Thanks to birdwatching, I’ve often watched turkey vultures, gulls, and hawks quietly circling higher and higher within the warm updraft of a thermal. While I was down in Southern California, an avid soarer took me up in a sailplane. A towplane pulled us up into the sky. Time aloft is dependent on finding and using thermals to prolong one’s glide. Tom dropped the tow early when he felt a strong thermal and began circling.

The sailplane has three main instruments. One tells the airspeed (usually around 60-70 mph), one tells the altitude, and the third (the variometer) tells how quickly the plane is rising or sinking in feet per minute (fpm).

A sixty-foot wingspan sailplane cannot circle as tightly as a six-foot wingspan turkey vulture. So the 65 mph sailplane tends to pass through the thermal repeatedly. Because the invisible thermal often drifts, the sailplane sometimes passes through the strong center of it, sometimes nearer the weaker edge. The pilot has both the instruments, the kinesthetic experience of which wing is experiencing the strongest updraft, and sometimes the visual aids of circling birds or a cumulus cloud growing at the top of the thermal to help keep the plane within the thermal as much as possible.

The strongest updraft is near the center of the thermal. Outside of the thermal, there tends to be a downdraft of the air that is flowing out from the top of the thermal. So a sailplane passing through a thermal will first experience a downdraft, then an updraft, then an increasingly strong updraft which then drops off as the plane passes through and a downdraft on the other side.

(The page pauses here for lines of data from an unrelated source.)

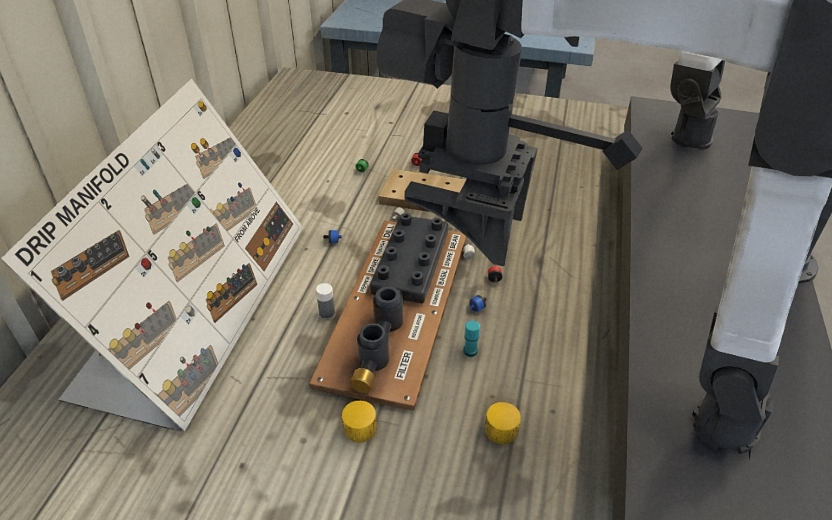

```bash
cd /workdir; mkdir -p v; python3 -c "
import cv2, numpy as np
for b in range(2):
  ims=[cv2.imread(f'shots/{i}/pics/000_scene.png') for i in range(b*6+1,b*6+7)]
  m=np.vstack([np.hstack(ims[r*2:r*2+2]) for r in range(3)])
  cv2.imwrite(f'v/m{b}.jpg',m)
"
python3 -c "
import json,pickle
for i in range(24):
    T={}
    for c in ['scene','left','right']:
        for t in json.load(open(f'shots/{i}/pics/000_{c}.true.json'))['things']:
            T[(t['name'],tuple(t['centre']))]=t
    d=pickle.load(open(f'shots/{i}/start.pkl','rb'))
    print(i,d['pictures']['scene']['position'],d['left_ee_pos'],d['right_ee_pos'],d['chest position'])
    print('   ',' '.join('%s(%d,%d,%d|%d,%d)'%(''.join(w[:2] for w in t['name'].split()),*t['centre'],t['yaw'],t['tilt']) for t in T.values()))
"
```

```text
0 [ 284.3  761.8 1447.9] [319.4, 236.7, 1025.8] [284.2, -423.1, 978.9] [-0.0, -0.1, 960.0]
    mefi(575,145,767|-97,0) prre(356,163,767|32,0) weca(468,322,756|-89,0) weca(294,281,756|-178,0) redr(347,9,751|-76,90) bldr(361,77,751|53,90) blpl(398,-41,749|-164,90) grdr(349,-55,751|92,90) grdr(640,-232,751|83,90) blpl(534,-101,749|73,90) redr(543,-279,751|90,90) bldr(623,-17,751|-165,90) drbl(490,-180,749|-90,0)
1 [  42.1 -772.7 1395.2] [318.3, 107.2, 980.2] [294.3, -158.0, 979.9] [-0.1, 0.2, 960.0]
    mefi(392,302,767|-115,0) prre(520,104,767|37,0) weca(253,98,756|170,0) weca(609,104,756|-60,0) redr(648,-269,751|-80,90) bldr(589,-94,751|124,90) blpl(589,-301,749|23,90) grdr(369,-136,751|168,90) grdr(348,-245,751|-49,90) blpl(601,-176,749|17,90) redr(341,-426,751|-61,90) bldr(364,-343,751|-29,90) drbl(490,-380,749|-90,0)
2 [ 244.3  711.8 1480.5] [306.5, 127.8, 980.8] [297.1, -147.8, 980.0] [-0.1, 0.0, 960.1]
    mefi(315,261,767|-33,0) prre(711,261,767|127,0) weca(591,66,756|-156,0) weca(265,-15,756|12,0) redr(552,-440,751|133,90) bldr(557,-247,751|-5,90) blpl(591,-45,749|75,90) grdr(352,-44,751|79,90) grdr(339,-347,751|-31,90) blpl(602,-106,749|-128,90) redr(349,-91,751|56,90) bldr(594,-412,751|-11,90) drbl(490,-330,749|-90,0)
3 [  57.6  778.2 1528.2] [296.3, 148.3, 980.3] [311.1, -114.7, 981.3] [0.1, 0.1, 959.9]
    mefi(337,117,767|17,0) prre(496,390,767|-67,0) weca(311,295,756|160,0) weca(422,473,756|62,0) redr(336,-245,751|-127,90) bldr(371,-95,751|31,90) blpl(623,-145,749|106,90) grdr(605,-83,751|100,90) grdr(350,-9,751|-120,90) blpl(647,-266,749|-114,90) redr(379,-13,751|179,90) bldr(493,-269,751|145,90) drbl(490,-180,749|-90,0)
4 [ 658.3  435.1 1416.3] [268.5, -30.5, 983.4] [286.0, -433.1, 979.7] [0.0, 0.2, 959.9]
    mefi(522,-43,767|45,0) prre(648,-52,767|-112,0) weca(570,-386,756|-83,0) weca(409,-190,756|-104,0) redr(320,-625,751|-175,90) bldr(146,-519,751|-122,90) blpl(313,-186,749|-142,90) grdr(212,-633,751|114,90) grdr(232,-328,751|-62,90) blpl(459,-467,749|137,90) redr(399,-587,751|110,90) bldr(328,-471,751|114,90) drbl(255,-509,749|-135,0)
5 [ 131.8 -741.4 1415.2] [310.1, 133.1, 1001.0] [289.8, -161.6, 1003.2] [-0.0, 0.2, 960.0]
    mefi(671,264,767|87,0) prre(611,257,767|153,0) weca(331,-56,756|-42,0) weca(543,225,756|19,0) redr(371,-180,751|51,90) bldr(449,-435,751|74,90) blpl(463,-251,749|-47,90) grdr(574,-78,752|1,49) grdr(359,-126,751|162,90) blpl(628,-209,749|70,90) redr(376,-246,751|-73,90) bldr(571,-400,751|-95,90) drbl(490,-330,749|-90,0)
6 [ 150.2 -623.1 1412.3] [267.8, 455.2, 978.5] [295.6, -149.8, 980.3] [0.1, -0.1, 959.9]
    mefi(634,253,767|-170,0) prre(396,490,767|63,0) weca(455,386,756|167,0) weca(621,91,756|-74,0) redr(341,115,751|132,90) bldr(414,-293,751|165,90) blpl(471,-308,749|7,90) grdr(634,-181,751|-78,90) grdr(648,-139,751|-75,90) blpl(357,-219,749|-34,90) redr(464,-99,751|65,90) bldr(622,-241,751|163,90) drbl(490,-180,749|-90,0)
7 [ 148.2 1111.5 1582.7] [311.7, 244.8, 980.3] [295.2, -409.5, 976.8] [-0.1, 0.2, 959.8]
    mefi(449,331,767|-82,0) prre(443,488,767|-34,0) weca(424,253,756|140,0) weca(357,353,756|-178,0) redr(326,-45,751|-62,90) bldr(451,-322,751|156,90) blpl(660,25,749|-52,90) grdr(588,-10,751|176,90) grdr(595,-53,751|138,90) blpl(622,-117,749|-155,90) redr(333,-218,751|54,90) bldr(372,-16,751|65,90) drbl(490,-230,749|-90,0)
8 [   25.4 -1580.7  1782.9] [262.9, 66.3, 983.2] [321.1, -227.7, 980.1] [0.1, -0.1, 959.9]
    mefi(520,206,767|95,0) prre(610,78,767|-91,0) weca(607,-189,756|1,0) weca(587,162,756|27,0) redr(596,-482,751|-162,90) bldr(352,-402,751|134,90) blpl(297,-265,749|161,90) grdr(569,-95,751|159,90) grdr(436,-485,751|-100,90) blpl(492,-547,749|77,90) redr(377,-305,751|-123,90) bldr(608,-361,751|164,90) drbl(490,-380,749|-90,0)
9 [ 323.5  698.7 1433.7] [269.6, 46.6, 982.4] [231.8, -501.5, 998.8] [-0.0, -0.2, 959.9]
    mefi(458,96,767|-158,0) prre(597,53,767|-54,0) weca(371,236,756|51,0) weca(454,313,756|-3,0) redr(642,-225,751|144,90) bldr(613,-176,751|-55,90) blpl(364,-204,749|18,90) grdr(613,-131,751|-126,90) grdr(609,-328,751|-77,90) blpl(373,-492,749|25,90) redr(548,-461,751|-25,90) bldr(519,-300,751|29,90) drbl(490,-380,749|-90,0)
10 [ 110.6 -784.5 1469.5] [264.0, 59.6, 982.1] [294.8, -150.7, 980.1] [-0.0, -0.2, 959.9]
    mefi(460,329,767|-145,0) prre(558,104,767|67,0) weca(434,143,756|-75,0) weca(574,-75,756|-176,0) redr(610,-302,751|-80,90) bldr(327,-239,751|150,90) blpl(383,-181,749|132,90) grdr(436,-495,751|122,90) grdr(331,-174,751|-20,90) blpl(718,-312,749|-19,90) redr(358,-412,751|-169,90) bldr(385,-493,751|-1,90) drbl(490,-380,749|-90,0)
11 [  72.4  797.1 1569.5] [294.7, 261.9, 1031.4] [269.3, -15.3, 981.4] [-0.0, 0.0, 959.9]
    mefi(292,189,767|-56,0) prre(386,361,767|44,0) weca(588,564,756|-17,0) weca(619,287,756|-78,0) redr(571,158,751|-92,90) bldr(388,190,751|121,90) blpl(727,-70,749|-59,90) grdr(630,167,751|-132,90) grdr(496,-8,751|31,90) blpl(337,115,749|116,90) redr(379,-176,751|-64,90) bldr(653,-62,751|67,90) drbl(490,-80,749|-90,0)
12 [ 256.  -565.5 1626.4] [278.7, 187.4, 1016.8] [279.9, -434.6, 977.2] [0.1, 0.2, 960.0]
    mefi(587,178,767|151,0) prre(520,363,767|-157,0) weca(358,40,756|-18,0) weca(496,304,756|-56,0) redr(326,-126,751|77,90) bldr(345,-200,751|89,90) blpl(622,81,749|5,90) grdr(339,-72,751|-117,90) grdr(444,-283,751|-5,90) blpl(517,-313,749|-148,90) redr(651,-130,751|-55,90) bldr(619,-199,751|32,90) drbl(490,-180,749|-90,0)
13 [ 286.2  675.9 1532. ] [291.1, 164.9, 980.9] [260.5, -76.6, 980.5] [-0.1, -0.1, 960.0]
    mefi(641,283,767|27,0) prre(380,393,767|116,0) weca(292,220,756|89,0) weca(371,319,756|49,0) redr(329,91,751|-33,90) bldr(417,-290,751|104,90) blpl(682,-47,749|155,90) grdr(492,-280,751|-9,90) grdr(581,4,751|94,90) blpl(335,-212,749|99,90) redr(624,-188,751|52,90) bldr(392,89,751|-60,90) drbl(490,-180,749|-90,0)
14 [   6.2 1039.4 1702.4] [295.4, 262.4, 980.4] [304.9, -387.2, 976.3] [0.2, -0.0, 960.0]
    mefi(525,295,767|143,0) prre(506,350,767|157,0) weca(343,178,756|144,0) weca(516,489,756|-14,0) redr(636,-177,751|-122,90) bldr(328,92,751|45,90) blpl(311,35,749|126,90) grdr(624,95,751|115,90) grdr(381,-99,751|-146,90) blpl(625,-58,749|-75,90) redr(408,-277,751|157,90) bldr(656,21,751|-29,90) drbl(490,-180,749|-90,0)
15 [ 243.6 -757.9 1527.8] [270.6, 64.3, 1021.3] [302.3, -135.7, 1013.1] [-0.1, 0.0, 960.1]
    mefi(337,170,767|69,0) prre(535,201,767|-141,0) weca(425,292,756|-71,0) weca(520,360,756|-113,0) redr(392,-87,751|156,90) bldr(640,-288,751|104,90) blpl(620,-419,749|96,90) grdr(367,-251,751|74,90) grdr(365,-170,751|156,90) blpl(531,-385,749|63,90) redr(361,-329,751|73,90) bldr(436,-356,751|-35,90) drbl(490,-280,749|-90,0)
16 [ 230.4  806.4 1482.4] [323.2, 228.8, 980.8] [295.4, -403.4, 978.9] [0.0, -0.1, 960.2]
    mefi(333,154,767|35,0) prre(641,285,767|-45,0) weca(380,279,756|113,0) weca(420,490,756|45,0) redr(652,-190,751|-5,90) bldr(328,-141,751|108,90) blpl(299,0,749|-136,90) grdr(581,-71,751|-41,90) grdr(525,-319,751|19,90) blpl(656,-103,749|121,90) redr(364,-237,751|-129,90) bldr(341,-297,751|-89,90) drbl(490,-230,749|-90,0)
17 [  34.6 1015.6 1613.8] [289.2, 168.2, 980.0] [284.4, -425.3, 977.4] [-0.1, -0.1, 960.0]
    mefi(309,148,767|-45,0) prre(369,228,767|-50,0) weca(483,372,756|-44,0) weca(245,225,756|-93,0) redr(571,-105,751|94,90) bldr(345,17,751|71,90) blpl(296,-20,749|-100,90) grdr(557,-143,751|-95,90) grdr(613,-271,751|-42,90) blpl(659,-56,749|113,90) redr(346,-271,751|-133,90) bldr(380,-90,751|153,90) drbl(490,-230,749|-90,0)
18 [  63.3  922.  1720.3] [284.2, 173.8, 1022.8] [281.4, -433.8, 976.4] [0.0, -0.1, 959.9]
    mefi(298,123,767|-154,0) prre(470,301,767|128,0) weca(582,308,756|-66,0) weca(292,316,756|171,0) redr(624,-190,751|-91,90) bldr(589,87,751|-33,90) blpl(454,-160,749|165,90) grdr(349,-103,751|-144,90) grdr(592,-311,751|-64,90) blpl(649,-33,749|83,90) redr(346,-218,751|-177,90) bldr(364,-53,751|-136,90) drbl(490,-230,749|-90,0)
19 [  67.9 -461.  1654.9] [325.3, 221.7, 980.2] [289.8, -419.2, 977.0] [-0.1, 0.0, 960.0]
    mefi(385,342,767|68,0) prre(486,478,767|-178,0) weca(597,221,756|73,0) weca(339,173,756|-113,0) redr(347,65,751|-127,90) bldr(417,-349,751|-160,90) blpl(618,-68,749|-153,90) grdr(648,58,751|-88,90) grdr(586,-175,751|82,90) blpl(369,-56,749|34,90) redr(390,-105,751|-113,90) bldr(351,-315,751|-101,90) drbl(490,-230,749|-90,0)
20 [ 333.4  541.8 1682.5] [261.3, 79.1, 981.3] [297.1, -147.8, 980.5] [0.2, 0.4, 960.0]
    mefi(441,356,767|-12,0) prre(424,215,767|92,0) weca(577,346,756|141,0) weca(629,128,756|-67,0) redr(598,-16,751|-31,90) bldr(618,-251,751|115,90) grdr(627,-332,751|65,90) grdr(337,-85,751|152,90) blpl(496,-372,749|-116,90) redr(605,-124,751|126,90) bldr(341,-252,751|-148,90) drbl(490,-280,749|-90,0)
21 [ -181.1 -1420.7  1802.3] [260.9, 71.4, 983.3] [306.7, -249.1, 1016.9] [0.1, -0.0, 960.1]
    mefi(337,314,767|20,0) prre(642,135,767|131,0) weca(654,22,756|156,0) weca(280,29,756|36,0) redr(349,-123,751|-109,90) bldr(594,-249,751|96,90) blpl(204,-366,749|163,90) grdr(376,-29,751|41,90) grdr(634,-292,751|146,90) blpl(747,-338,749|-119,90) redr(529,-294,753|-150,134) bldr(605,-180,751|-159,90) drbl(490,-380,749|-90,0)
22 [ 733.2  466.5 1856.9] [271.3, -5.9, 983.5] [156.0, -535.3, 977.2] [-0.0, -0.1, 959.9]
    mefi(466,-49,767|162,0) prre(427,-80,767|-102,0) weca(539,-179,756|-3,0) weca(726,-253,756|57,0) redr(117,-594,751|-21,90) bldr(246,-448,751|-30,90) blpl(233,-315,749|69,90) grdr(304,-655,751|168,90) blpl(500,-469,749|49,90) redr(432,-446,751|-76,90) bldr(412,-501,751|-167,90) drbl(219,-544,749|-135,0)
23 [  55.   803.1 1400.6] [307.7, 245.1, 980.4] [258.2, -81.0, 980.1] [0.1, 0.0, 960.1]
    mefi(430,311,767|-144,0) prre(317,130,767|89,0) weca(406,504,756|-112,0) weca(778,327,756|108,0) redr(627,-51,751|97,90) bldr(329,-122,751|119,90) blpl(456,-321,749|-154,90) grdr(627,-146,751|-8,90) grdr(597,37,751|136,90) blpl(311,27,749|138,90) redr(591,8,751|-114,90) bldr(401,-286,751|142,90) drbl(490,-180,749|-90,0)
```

To give it some plausible numbers, imagine a downdraft of 100 fpm turning into a 100 fpm updraft as we enter the thermal. The updraft around us grows to 200 fpm and then crescendoes to a rushing roar of 700 fpm for several seconds and then diminishes down to 200, then 100 fpm until we pass out into the downdraft beyond the thermal.

The point of this article is to focus on my experience of moving from the 700 fpm rising air at the core of the thermal to the 200 fpm rising air beyond it. The plane was experiencing continual uplift throughout this transition. But I felt a strong downward jerk even though I was going up. Similarly, when we passed from a 400 fpm downdraft into a milder 100 fpm downdraft, I felt an upward jerk even though the plane was still sinking. My kinesthetic sense did not match what the instruments were saying about our flight. This created a slight kinesthetic queasiness that gradually grew over time.

I didn’t learn about jerk in my college Physics 101-102 class. I did learn how velocity was “change in position divided by the amount of time required for that change” (v=∆ position / ∆ time) and how acceleration was “change in velocity divided by the amount of time required for that change” (a = ∆ v / ∆ time). But I did not learn about jerk which is the “change in acceleration divided by the amount of time required for that change”5yr (j = ∆ a / ∆ time). Jerk is the right name. Steady, unchanging acceleration – such as in a car – can feel very smooth. But a change in acceleration, such as the shifting of gears, the turning of the wheel, or hitting the brakes, creates jerks – as does passing through a thermal.

So we passed through air rising at various rates. The up and down jerks that my body experienced were not related to whether we are going up or down but to whether we were going up or down as fast as we were before. Only the variometer (and the altimeter) let me know whether I was actually rising or sinking. Now I know why pilots learn to fly by their instruments.

This kinesthetic experience fascinated me because I’ve been thinking about jerk theoretically in terms of how we shift our current downward spiral into an upward spiral. Jerk is prominent in the last chapters of Roaming Upwards in terms of navigating what I call the Fifth Dimension. Soaring gave a new perspective on it.